I have not focused here on which humanities or arts programs are being cut, as if China simply does not value the humanities or the arts. But the pattern is visible there too.
Communication University of China, one of the country’s leading institutions for media and the arts, voluntarily canceled five majors, including photography, comics, and visual communication design. The university knows that photography or comics alone can no longer guarantee employment for its students.
Even among students in its broadcasting and hosting programs, many of whom once expected to become news anchors, the first job is often livestream e-commerce hosting. I know this because I have interviewed students like them.
There is a term in China for the degradation of today’s universities: “the high-schoolization of college.”
It describes the way universities are turning into intensified versions of high school, using textbook-based exams and internal grading systems to evaluate and manage adults as if they were still teenagers. In this environment, university students become more dependent on the school setting and more afraid of facing work and unemployment outside it.

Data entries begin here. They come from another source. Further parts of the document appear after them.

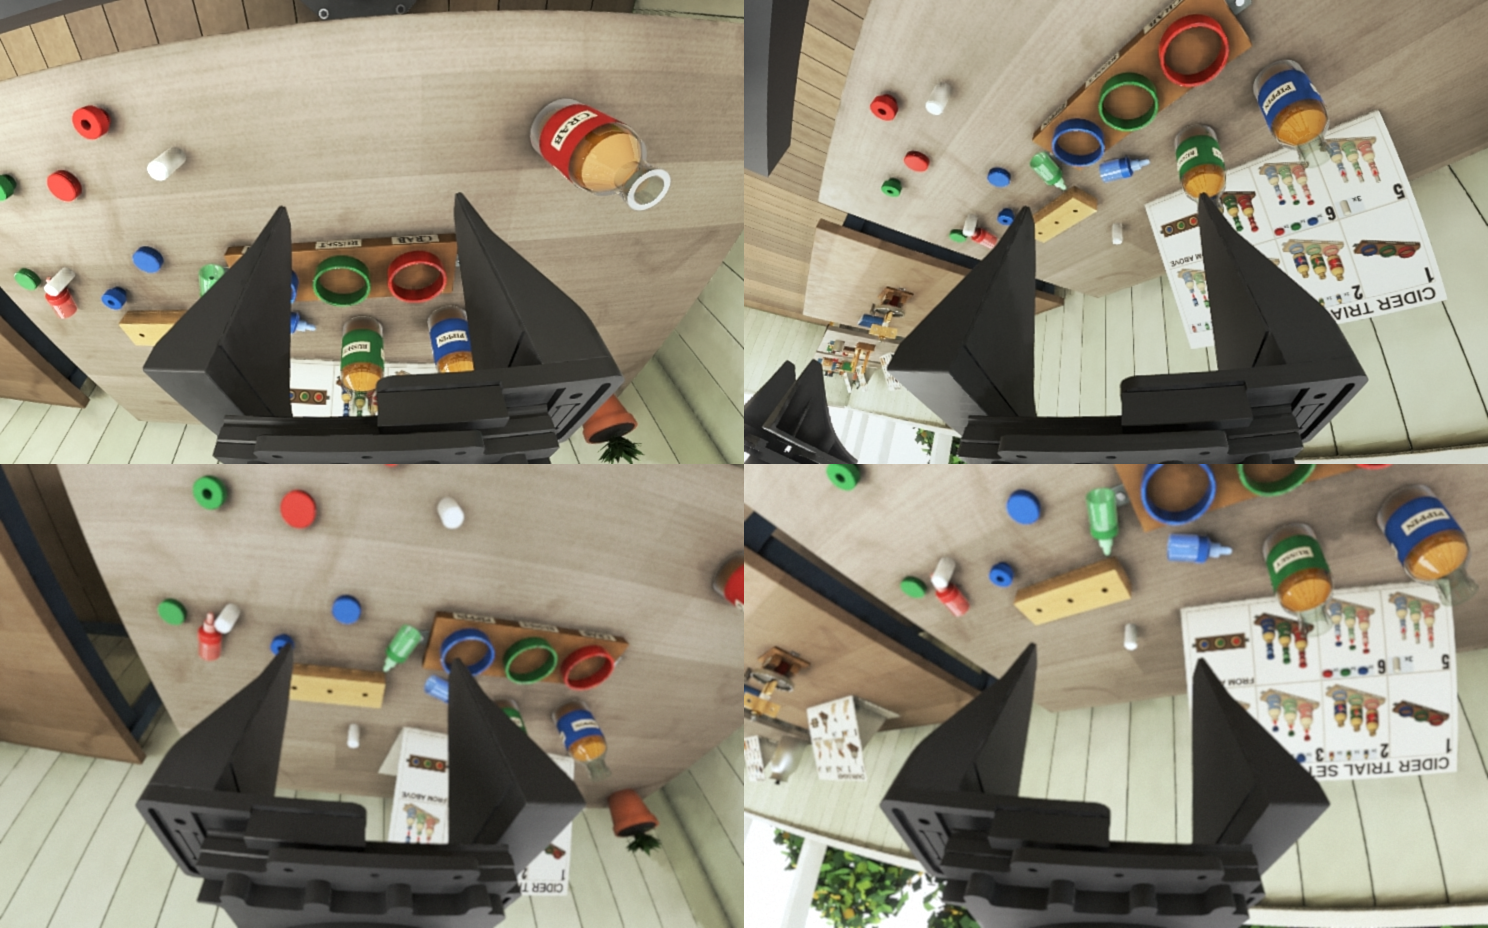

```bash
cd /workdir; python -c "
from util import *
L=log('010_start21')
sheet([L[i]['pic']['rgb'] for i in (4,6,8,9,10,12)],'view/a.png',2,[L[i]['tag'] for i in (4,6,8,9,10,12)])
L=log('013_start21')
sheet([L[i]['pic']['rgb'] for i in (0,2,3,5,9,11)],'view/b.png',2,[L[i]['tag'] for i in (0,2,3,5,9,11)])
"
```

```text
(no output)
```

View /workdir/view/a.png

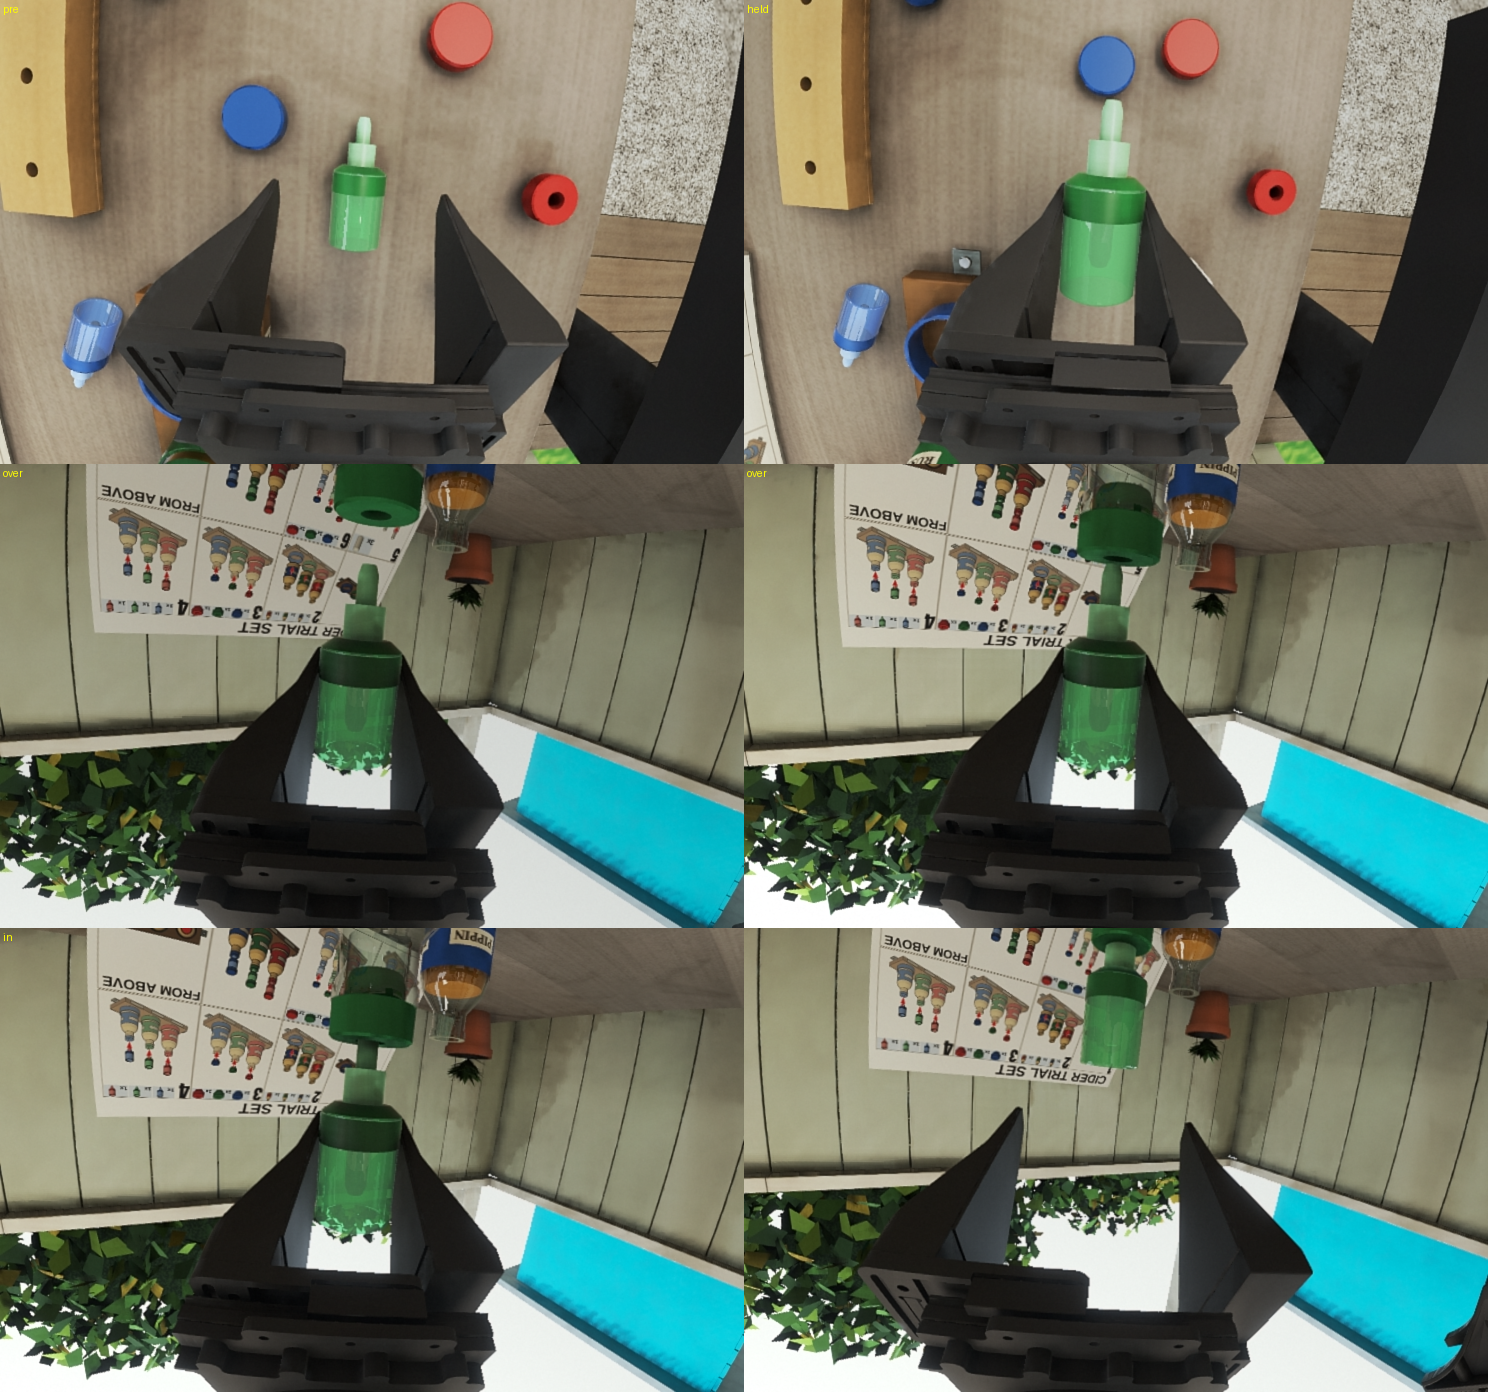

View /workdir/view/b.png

Coincidentally, the rise of the term “high-schoolization of college” has occurred almost simultaneously with the mass adoption of large AI models in China. In a sense, it confirms how deeply AI is deconstructing the existing university system.
Conclusion
I have never attended an American university. But from available information, American universities are also trying to keep up with the AI boom.
The University of Pennsylvania’s engineering school began offering a Bachelor of Science in Engineering in Artificial Intelligence in the fall of 2024, calling it the first undergraduate AI degree in the Ivy League. Purdue University is going even broader: starting with the incoming class in fall 2026, all undergraduates on its main campus will have to satisfy a graduation requirement in “AI application capability.”
I recently had a video call with my cousin.
He has chosen education as his major and is planning to obtain a teaching certificate. In a country where the number of newborns is falling and the number of students is shrinking, becoming a teacher does not seem like the safest bet.
“But I think being a teacher is pretty good,” he told me. “At least you can pass something on.”